Ella eligió el Comité de las Fuerzas Armadas y desdeñó una larga tradición de los senadores de Nueva York, como Daniel Patrick Moynihan y Jacob Javits, quienes codiciaban el prestigio del Comité de Relaciones Exteriores. El Comité de las Fuerzas Armadas se ocupa de temas más mundanos, como las prestaciones de los veteranos, y durante muchos años había sido el coto de los republicanos de mano dura como John McCain.
Pero después del 11 de septiembre, Clinton consideró que el Comité de las Fuerzas Armadas era una mejor escuela para su futuro. Para un político que busca afinar sus credenciales de poder duro —una mujer que aspiraba a ser comandante en jefe— era el campo de entrenamiento perfecto. Ella se metió de lleno en la tarea, como un soldado de infantería en un campo de entrenamiento.
Andrew Shapiro, entonces asesor en materia de política exterior de la senadora Clinton, reunió a 10 expertos (entre los que se encontraba Bill Perry, que fue secretario de Defensa en el mandato de su esposo, y Ashton Carter, que más tarde se convertiría en el cuarto secretario de Defensa del Presidente Obama) para que le dieran clases de todo, desde estrategias de alto nivel hasta adquisiciones del Departamento de Defensa. Ella se reunió discretamente con Andrew Marshall, un estratega octogenario del Pentágono que había trabajado durante décadas en la llamada Oficina de Evaluación de la Red y que se ganó el apodo de Yoda por sus reflexiones délficas. Clinton estuvo presente en todas las reuniones del comité, sin importar lo rutinarias que fueran. Los asesores la recuerdan en su C-SPAN3, sentada sola en la habitación, cuestionando con paciencia a un teniente coronel. Visitó a las tropas en Afganistán el Día de Acción de Gracias en 2003 y habló en cada instalación militar importante en el estado de Nueva York. Para aquel entonces, habían pasado 30 años desde que recordaba haber sido rechazada por un reclutador de la Marina en Arkansas y Hillary Clinton se había convertido en una estudiosa de la milicia.

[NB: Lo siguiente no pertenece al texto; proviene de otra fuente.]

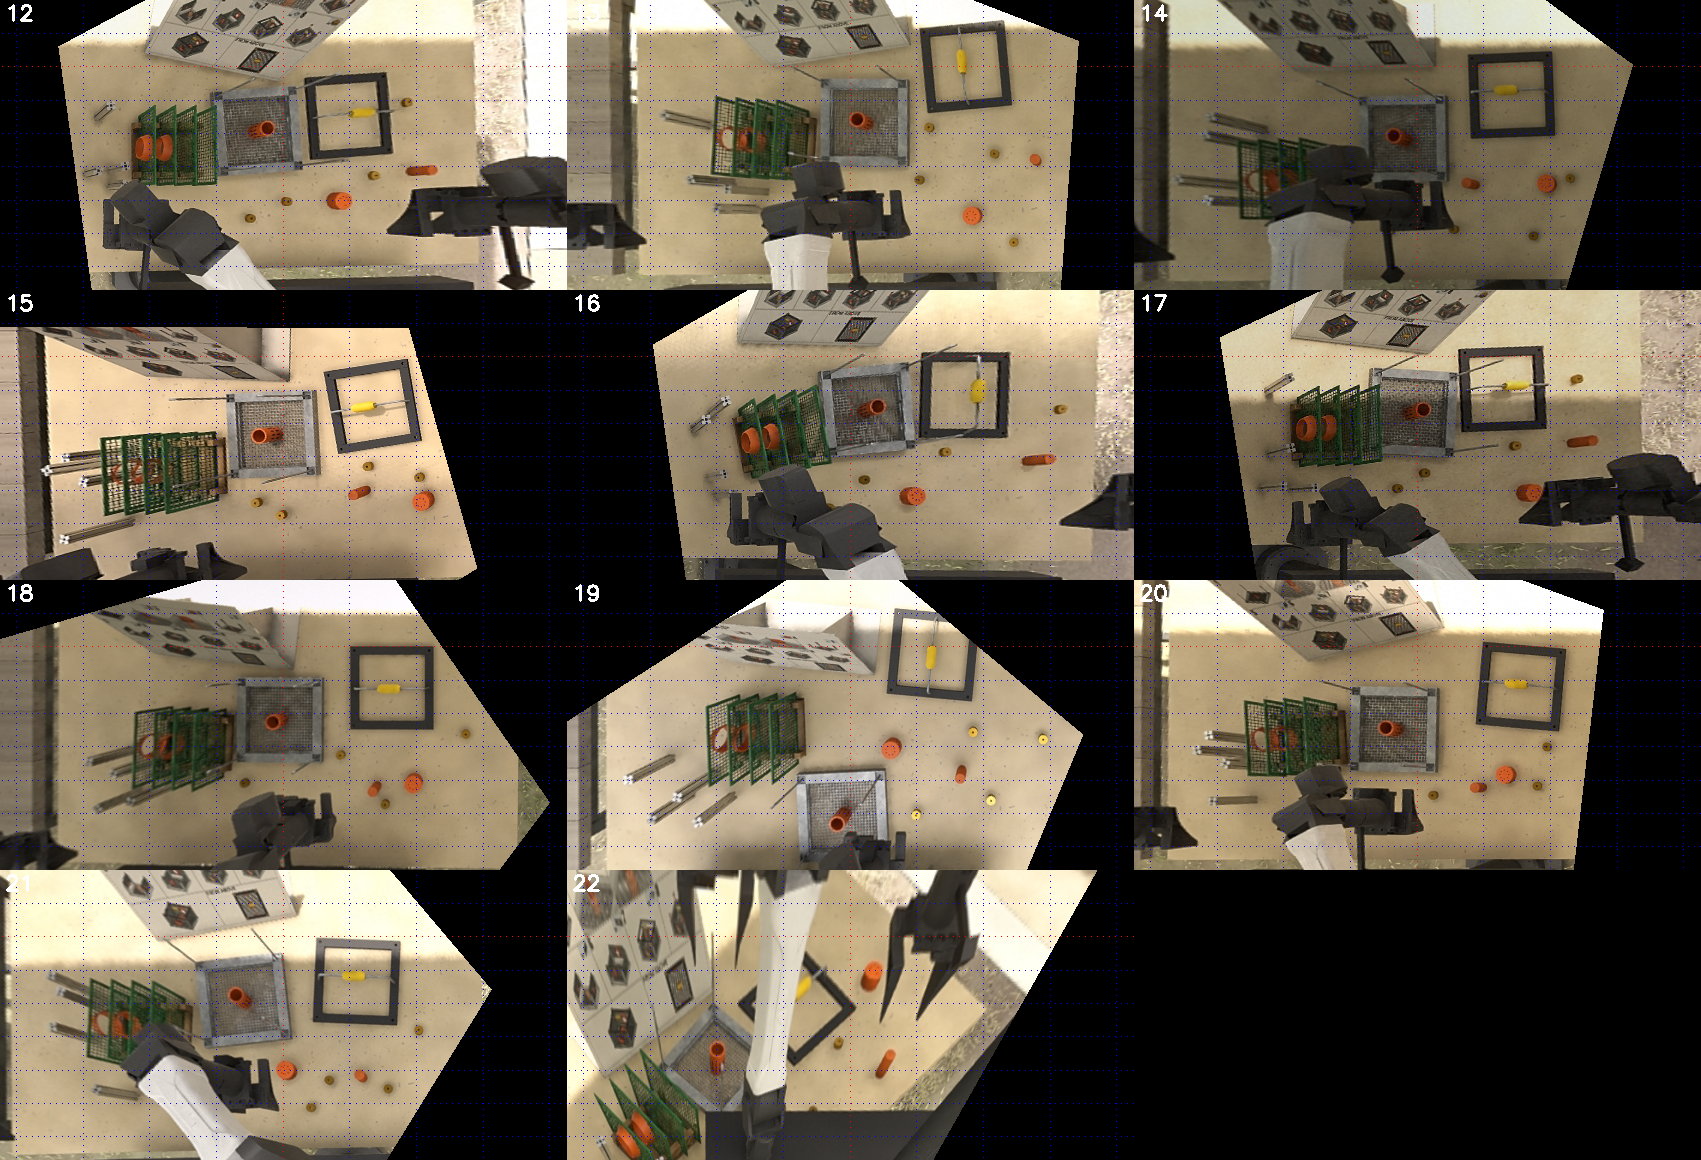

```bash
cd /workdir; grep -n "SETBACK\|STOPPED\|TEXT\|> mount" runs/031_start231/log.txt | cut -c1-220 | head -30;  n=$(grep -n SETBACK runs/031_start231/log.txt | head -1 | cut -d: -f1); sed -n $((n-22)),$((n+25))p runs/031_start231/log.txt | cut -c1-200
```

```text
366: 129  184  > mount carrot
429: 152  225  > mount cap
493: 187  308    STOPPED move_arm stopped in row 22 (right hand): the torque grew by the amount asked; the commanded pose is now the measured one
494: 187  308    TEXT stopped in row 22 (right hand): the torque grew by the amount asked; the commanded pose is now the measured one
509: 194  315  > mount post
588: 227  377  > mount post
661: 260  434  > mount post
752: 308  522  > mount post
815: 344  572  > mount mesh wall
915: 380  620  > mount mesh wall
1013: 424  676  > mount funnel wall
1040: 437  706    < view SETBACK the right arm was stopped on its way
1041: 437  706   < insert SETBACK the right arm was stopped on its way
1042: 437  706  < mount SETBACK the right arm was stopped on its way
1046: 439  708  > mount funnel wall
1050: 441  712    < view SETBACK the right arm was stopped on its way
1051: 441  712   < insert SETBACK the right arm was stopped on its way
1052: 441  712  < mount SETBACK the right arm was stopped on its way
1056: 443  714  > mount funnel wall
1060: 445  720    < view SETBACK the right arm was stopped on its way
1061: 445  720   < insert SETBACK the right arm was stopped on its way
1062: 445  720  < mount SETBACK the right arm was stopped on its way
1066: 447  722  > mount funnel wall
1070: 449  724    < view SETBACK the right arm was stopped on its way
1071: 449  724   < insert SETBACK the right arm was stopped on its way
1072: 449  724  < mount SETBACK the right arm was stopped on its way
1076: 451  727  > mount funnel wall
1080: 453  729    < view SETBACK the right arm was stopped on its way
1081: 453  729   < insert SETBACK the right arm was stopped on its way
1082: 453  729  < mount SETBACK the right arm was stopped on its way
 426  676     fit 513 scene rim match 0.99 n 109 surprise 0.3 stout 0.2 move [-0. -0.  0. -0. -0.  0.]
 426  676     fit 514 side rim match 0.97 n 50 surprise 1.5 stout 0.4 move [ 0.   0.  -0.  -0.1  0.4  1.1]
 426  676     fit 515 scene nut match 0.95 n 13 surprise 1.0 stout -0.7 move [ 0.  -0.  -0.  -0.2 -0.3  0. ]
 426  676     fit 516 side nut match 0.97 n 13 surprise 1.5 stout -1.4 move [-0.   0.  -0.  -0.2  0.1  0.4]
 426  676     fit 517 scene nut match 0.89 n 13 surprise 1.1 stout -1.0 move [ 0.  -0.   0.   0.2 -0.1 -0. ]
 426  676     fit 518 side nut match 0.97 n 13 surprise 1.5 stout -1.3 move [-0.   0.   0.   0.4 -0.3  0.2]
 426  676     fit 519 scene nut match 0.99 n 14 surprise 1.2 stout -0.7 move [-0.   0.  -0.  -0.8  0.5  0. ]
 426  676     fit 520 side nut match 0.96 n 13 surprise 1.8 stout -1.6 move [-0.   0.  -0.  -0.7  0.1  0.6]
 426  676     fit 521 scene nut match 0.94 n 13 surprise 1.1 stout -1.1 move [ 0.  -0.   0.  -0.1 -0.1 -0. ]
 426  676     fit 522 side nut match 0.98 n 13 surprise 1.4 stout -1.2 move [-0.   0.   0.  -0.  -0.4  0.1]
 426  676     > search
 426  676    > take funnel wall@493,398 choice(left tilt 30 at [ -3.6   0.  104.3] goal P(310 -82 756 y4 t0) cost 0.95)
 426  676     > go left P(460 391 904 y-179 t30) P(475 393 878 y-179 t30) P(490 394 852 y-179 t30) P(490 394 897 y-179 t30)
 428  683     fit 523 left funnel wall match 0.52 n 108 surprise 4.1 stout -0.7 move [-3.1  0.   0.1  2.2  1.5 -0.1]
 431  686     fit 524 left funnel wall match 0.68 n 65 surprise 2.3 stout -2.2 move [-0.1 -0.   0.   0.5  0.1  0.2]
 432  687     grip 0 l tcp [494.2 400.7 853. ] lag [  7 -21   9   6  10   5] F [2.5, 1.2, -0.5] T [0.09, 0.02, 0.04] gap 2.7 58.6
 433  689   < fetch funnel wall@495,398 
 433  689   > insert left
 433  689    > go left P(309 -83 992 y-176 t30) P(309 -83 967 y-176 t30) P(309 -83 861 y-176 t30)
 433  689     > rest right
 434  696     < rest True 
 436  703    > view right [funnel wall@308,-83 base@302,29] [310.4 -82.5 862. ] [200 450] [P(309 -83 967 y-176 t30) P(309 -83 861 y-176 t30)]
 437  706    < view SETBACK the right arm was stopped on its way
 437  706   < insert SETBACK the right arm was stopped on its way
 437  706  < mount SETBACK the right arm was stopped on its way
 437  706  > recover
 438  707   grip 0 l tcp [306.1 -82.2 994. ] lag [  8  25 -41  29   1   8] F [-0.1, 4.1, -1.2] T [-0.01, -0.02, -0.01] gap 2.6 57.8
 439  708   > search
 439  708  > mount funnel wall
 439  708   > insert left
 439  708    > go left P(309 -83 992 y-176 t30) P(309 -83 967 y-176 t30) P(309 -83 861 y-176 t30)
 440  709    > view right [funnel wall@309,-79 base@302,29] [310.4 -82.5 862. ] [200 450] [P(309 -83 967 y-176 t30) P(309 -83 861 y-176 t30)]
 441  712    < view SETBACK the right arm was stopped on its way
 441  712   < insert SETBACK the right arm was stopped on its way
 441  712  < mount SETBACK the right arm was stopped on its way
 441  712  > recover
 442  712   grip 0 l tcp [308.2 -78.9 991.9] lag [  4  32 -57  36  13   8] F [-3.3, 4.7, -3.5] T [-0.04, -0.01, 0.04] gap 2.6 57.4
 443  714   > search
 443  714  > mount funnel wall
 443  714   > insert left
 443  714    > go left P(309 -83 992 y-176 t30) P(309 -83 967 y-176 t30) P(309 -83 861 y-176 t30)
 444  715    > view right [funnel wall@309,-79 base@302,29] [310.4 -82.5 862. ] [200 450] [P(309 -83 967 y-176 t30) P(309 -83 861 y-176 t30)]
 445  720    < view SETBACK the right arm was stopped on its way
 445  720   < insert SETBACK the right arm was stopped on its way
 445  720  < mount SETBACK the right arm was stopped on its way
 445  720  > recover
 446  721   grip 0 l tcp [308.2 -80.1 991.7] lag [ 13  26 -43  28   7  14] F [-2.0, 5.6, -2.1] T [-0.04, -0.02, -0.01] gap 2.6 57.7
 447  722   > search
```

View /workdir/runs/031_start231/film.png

Jack Keane, un general de cuatro estrellas retirado, fue uno de los arquitectos intelectuales del aumento de tropas en Irak; tal vez también sea la mayor influencia en el pensamiento de Hillary Clinton sobre asuntos militares. Keane, un hombre corpulento con un rostro agobiado por las preocupaciones, con las mejillas un tanto caídas y el cabello relamido, irradia la máxima confianza en sí mismo que uno esperaría de un general de cuatro estrellas retirado. Habla con rastros de un acento de Nueva York que le da a sus pronunciamientos la contundencia del sonido de la metralla. También es un miembro bien remunerado del complejo de la industria militar, que ocupa un lugar en el consejo de General Dynamics y ejerce como asesor estratégico de Academi, el contratista de seguridad privada que anteriormente se conocía como Blackwater. Y es presidente de un departamento de estudios llamado, acertadamente, el Instituto del Estudio de la Guerra. Aunque es uno de entre los generales que hacen apariciones en la televisión por cable, Keane es un experto de línea dura en Fox News, donde aparece con regularidad para abogar por el uso de mayor fuerza militar estadounidense en Irak, Siria y Afganistán. No le tiembla la mano para desplegar tropas en tierra y casi no recurre a líderes civiles, como Obama, que sí lo hace.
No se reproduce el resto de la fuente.